The Curse (and Futility) of Spamming DLU
One of the drawbacks of having a public (and popular) website is that we have to have email addresses posted to the site so you, our fans, can contact us. We also need to make ourselves readily accessible in case lawyers from a certain company need to let us know that we're doing very bad things (tm). As a result of our displays of public attention, we're very often the recipients of a huge volume of Spam.
Most of the Spam is pretty typical... offers for mortgages on new wizard towers, little pink pills to make you happy, or make your little Raistlin stop slouching. There's ads for free or cheap software, little devices to sneak peeks into someone's closet, and even ads for girls that will do things that would make Kitiara blush furiously!
Frankly, it's tiresome and annoying. I have to admit, it's quite possible that we've lost submissions or emails from the fans amid the deluge of pure junk email. In fact, we may have misplaced that summons email from the lawyers a few months ago, since "Jenny and her farm animals want to meet YOU!!!11" seemed far more entertaining.
Even though we have received far more than our fair share of Spam to keep us occupied until the Live Ones come home and Mina takes over the world again, we've actually had one email that stands alone, separate from the flood of nonsense. It was an ad for a "professional makeover" from a company that specializes in web design.
If anything, they should specialize in some researchers who really do check out the sites so they can make a customized letter instead of using a form letter that makes it quite obvious they didn't do one whit of research. Then again, if they had, we wouldn't have received such a laughable attempt to seduce us to the dark side of the moon.
(Original mail in regular type, my comments in italics)
Subject: Regarding your website 'www.dragonlanceunderground.com'
To: feedback@dragonlanceunderground.comHello,
Your web site-'www.dragonlanceunderground.com', the official website of " Dragonlance Underground ", has been Great! I observe that Dragonlance Underground is the staging ground of the revolution; the war we wage is a war against hypocrisy, arrogance and hubris.
(Boggles. I didn't know essays such as "Raistlin is a woman", "Tanis is gay", and Dragonlance characters as 'My Little Ponies' were revolutionary and war waging. At least with those 20 steel piece words, you'd think whoever wrote this letter would have the brains to at least figure this out.)
The contents of your site like FEATURES, LIBRARY, DALAMAR, GALLERY, NUGGETS, INTERACTIVE, etc are quite interesting and informative.
(I have to admit... I love this part. It looks like they used an Internet spider to pull out a list of our sections and then just pasted them in. How Dal the Dork and the kender singalong can be considered informative really baffles us over here.)
I enjoyed browsing your site. The pictures featured on the site were really eye-catching.
(Oh horse twaddle. I bet you're just bored of your farm animals Jenny, and you're oogling over the pics of Raistlin and Kitiara in their panties.)
I visited quite a lot of sites, and would like to kindly recommend a professional makeover for your entire web site (http://www.dragonweyr.com ).
(Not only does this offer more proof of your idiocy, as you cannot even get your copy/paste program to work properly and put *our* site name into your form letter. Also, the fact that the mistake is so obviously close in alphabetical order to our site name really drives home the point that you simply used a spider crawler to collect information into a list and then made your letter based on that list. Where were you when they handed out the brains?)
I work at [company name removed], and would like to offer you to redesign your complete web site absolutely free of charge. You will only be asked to pay for the monthly hosting, which is only $9.95/mo. There are no other fees, and there is absolutely no risk from your end.
(Frankly, I like our present set up. Free design already, and in fact, cheaper hosting than you're offering. As tempting as you think your offer is, I don't think you can beat our present arrangements.)
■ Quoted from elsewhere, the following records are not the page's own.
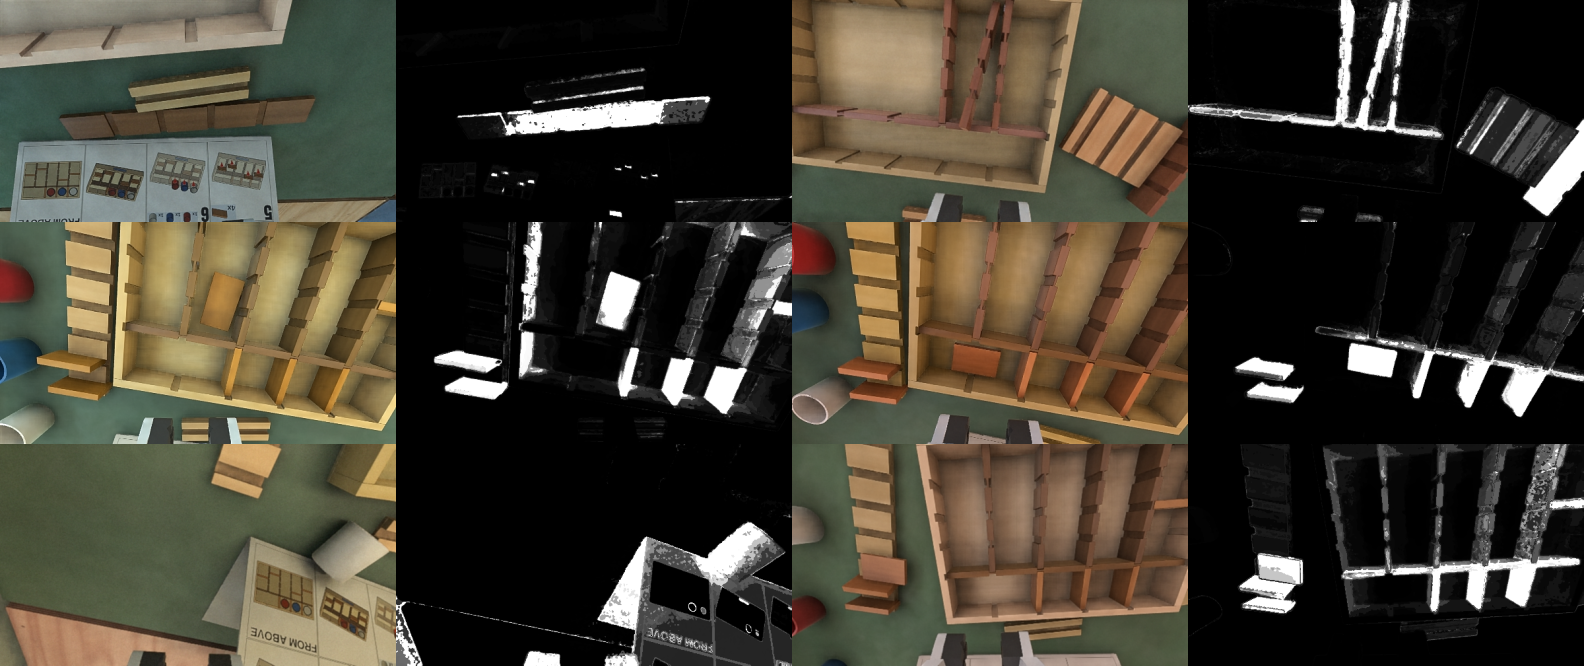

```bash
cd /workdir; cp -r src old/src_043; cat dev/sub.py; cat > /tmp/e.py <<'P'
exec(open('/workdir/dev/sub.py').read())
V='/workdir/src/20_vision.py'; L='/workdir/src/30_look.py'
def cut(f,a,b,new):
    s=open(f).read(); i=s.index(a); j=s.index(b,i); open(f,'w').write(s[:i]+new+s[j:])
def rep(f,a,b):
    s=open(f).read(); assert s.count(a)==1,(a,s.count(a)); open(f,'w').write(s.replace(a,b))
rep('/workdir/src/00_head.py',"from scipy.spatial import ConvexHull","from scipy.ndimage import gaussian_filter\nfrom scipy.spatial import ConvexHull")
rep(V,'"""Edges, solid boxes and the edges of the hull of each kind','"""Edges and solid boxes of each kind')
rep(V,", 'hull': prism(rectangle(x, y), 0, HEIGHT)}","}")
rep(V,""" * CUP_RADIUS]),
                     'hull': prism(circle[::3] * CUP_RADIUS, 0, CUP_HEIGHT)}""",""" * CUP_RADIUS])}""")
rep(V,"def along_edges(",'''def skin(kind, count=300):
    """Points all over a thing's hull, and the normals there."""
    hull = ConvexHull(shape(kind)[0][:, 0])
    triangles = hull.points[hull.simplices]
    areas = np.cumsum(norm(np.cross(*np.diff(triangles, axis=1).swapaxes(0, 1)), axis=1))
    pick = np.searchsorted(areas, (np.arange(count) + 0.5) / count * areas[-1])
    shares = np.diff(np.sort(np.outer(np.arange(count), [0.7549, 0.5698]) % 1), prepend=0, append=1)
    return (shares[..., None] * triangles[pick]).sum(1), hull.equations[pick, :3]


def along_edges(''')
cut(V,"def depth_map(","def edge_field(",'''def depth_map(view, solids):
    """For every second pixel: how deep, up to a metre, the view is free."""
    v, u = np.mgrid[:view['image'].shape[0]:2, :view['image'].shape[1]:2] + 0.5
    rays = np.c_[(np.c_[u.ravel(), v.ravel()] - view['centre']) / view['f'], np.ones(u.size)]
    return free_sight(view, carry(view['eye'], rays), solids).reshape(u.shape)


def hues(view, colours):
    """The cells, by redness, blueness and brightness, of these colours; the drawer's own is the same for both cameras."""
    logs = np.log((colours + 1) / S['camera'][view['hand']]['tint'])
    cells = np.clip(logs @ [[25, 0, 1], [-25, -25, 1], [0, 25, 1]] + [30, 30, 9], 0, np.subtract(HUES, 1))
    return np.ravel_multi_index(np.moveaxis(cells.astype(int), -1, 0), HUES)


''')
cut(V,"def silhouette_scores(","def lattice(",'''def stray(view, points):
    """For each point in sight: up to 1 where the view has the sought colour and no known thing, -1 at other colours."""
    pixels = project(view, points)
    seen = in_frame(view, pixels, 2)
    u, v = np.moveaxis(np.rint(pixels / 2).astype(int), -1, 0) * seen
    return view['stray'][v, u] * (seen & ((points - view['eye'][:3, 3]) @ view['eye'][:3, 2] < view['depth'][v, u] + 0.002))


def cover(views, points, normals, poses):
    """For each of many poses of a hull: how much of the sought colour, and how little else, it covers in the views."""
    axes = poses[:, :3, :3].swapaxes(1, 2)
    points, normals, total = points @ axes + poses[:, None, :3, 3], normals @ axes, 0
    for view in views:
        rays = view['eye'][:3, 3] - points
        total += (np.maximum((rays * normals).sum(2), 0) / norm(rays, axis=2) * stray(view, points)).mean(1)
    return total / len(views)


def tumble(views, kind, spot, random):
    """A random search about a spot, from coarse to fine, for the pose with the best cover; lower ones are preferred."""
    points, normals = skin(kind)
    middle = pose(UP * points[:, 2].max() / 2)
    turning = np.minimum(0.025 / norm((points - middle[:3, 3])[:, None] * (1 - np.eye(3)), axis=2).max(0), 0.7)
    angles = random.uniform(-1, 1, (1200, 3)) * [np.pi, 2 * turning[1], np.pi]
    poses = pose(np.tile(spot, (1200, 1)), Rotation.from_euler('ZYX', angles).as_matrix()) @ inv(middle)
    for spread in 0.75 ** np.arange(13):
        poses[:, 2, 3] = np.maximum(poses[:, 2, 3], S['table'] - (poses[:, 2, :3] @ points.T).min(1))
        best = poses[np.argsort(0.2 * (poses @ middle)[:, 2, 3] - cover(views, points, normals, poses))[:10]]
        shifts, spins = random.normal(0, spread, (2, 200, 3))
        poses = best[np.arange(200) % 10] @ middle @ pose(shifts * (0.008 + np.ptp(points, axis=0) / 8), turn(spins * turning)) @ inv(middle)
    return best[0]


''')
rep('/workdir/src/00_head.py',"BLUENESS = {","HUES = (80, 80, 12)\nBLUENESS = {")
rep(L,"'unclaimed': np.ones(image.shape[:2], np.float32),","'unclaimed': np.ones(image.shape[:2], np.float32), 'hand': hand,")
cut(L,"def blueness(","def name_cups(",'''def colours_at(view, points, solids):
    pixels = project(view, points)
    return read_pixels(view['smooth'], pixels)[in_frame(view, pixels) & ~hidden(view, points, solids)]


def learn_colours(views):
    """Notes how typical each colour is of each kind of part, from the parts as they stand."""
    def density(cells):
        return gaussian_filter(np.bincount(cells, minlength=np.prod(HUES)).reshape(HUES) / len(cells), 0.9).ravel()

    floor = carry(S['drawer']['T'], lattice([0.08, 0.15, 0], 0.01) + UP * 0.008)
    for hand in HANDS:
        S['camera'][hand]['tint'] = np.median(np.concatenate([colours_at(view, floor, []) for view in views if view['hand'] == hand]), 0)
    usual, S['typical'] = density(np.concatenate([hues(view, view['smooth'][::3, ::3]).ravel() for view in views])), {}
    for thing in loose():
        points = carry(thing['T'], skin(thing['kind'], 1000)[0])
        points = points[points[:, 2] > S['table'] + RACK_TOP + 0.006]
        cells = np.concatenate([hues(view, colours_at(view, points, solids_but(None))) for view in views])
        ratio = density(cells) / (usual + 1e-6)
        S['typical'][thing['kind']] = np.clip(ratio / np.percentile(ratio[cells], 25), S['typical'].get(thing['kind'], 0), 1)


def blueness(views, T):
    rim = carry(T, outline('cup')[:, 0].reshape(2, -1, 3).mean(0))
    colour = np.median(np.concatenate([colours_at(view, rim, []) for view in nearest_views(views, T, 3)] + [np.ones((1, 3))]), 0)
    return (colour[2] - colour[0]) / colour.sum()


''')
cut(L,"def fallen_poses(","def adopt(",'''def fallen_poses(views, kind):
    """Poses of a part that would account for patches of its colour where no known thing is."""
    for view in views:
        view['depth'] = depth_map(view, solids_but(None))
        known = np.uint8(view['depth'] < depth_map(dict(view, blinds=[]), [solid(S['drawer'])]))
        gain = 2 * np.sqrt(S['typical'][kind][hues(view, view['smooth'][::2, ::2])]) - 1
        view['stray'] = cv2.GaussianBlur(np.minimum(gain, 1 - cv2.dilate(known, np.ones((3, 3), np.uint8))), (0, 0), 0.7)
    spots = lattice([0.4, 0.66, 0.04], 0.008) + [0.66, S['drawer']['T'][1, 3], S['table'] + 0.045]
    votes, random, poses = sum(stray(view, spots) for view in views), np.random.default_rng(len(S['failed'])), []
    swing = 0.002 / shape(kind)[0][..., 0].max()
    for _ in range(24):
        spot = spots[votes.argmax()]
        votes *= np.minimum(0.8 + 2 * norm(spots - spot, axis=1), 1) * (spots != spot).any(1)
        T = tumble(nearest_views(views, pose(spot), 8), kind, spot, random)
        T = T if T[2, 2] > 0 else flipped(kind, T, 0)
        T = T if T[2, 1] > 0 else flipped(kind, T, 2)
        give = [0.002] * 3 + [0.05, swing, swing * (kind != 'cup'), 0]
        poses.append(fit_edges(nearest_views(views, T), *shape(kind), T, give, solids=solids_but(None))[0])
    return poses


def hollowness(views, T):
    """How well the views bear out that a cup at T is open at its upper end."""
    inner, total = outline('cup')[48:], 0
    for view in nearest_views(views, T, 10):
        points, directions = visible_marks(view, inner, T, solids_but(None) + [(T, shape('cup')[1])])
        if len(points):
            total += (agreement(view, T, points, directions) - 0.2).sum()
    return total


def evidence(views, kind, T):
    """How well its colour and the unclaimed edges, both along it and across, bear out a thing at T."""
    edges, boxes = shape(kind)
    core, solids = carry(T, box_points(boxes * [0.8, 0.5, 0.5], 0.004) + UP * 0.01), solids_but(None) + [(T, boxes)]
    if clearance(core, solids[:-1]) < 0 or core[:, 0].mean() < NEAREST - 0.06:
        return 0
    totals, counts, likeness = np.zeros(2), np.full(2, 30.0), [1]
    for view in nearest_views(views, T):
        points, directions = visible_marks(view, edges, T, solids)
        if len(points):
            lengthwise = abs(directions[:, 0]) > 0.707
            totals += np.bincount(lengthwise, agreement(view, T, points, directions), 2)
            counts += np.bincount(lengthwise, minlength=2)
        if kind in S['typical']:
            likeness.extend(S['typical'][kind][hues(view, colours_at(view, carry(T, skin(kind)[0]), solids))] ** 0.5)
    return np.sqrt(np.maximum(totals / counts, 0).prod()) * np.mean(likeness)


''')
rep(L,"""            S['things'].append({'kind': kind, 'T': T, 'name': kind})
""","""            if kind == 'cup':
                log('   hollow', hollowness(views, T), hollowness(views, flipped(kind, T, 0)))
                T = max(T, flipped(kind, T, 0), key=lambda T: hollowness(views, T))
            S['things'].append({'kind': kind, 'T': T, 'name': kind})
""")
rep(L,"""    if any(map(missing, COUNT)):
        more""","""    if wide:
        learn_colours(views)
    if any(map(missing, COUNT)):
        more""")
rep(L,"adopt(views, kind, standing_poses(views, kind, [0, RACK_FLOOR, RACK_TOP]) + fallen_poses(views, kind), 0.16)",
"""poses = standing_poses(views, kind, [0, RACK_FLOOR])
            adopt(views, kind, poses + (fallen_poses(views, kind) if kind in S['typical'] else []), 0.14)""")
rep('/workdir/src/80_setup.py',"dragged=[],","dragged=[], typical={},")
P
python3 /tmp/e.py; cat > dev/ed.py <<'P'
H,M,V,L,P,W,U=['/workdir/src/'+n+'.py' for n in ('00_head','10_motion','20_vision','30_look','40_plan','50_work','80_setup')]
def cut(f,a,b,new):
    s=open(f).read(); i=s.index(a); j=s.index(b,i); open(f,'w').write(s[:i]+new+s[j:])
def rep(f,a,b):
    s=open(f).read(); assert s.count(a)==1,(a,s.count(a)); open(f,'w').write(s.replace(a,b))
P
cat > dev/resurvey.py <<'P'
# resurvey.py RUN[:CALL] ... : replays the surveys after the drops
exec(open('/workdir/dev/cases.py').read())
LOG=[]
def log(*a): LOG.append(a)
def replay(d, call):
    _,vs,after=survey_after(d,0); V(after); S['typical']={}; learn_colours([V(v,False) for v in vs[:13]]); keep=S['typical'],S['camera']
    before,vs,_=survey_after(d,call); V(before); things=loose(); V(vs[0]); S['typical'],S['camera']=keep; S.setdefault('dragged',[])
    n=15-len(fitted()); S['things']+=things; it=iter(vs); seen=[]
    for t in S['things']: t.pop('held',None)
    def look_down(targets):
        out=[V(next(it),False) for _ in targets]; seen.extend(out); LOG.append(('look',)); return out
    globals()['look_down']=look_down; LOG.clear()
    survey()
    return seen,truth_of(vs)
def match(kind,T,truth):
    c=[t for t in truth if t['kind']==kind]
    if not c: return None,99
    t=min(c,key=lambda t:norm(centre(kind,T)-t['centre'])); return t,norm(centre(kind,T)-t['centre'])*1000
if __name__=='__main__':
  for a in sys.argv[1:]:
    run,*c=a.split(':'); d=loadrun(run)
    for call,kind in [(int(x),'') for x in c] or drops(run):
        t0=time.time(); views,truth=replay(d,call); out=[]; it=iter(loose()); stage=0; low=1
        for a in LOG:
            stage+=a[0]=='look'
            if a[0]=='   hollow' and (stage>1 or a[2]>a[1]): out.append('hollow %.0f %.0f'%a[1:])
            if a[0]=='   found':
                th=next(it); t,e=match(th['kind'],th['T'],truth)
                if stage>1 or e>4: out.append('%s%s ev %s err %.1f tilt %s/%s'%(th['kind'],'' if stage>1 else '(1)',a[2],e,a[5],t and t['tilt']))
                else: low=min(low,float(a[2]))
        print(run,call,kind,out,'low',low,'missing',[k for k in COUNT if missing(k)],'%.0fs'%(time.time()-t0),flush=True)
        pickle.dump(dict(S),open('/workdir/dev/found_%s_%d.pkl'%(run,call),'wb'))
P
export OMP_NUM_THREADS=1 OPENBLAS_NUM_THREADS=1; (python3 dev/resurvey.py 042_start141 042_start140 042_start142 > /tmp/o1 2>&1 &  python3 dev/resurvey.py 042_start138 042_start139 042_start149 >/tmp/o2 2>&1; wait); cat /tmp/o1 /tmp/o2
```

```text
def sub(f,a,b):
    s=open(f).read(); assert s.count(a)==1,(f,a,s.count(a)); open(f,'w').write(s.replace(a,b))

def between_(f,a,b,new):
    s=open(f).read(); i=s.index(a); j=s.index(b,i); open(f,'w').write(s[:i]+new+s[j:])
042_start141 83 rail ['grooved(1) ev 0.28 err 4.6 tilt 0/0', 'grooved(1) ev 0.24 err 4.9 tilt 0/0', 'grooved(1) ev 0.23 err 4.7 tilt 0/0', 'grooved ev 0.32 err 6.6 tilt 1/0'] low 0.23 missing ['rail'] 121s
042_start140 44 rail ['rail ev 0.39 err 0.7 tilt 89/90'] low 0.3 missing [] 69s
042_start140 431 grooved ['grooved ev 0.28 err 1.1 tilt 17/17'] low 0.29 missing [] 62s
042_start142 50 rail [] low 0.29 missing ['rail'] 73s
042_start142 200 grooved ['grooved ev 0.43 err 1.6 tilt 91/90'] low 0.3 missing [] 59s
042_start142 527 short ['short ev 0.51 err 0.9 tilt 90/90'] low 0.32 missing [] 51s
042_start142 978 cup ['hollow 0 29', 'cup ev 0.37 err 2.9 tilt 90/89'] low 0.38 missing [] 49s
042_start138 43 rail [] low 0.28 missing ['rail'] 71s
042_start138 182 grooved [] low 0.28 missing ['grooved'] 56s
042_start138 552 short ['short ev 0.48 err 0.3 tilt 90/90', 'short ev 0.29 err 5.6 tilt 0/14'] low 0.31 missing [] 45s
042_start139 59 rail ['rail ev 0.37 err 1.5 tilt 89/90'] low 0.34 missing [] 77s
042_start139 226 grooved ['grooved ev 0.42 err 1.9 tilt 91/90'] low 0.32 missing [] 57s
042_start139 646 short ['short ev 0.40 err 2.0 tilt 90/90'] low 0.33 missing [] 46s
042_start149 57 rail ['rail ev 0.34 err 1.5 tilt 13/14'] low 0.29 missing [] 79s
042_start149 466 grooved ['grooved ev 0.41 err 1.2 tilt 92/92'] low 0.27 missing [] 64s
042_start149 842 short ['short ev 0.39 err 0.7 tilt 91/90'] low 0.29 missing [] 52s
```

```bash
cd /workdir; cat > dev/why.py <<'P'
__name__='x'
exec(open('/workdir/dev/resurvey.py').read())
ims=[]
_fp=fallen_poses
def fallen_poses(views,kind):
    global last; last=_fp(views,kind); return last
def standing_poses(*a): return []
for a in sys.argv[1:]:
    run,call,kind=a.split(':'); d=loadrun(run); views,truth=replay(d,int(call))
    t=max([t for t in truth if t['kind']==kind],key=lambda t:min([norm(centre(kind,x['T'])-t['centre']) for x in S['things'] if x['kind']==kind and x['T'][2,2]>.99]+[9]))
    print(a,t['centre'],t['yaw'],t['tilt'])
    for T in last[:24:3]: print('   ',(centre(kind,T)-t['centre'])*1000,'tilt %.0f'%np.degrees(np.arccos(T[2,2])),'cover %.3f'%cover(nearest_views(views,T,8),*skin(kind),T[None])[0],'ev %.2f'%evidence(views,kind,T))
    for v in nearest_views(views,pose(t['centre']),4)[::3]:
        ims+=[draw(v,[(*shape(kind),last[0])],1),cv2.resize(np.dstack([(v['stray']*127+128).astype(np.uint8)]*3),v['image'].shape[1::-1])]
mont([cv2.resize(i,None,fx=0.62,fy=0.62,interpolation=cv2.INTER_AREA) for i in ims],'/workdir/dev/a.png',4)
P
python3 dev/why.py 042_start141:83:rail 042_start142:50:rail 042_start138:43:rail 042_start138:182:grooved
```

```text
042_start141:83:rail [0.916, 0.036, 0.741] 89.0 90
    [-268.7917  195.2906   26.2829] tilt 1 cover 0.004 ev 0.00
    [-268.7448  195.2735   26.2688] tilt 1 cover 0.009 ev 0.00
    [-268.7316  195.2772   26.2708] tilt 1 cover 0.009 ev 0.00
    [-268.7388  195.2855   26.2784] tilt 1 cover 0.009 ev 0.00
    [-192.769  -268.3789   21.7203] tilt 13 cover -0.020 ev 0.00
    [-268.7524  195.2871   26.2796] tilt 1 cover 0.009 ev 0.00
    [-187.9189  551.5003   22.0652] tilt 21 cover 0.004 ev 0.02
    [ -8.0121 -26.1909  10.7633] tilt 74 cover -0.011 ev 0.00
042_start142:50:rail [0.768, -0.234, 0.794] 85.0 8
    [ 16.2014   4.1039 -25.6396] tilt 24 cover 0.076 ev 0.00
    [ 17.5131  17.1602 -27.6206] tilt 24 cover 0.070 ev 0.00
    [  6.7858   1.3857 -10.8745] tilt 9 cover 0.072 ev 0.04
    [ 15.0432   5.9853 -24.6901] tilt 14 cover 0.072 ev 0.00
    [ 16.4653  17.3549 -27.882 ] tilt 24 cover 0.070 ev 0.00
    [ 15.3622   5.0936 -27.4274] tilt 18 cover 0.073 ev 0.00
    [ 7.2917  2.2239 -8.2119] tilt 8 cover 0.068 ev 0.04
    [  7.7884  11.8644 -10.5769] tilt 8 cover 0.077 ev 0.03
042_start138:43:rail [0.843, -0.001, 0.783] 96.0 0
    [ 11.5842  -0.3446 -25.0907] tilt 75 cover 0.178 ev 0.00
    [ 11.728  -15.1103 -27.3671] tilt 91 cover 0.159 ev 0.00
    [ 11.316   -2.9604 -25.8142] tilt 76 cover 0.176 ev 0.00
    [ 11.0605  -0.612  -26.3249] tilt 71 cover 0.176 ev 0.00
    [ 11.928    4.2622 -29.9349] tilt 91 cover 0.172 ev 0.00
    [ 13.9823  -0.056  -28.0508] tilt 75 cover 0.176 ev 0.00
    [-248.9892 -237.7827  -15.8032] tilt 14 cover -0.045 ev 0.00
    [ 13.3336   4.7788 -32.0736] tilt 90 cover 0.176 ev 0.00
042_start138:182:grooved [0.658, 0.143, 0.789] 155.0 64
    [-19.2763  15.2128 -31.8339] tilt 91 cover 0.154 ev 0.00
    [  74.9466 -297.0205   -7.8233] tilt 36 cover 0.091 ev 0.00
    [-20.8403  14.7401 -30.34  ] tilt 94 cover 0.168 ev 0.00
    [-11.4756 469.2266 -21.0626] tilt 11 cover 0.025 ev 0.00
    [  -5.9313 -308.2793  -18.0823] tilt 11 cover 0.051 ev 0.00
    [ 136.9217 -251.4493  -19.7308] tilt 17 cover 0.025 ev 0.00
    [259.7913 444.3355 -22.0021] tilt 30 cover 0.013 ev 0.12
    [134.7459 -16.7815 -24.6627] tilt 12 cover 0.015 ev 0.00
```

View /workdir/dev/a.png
If you are not satisfied with our work, you will not be asked to pay anything. Please let me know if you would be interested in this offer (in fact, I can't imagine why you wouldn't be).
(You have a very poor imagination then my dear.)
Take a look at [link removed] for details. When signing-up, please indicate [name removed] (that's my name :-) ) in the "How did you hear about this offer?" field.
(Thanks for clarifying your name. Not only are you dim enough to send out a completely unrelated form letter, you have to assume that we're dim enough on our end to not figure out your name, even though you signed the email. Thank you for insulting us. Not only did your offer have two strikes against it (for Spamming my inbox and for creating an obviously generic letter that indicates you didn't even look at our site), but you now insult my intelligence. Here's your gully dwarf consolation prize for being such a bint.)
Thanks, and I look forward to hearing from you!
(I can promise you, we certainly weren't happy to hear from you.)
With Best regards,
[name and personal information removed](Because frankly, I'm not going to give you any potential free advertising. I hope a clan of kender descends onto your offices and steal all your network cables. That ought to teach you a lesson on filling people's inboxes with insulting dribble.)
Let this be a lesson to you kiddies... if you're going to Spam, do it right. But be smart and don't Spam in the first place. People will hate you and wish you dead.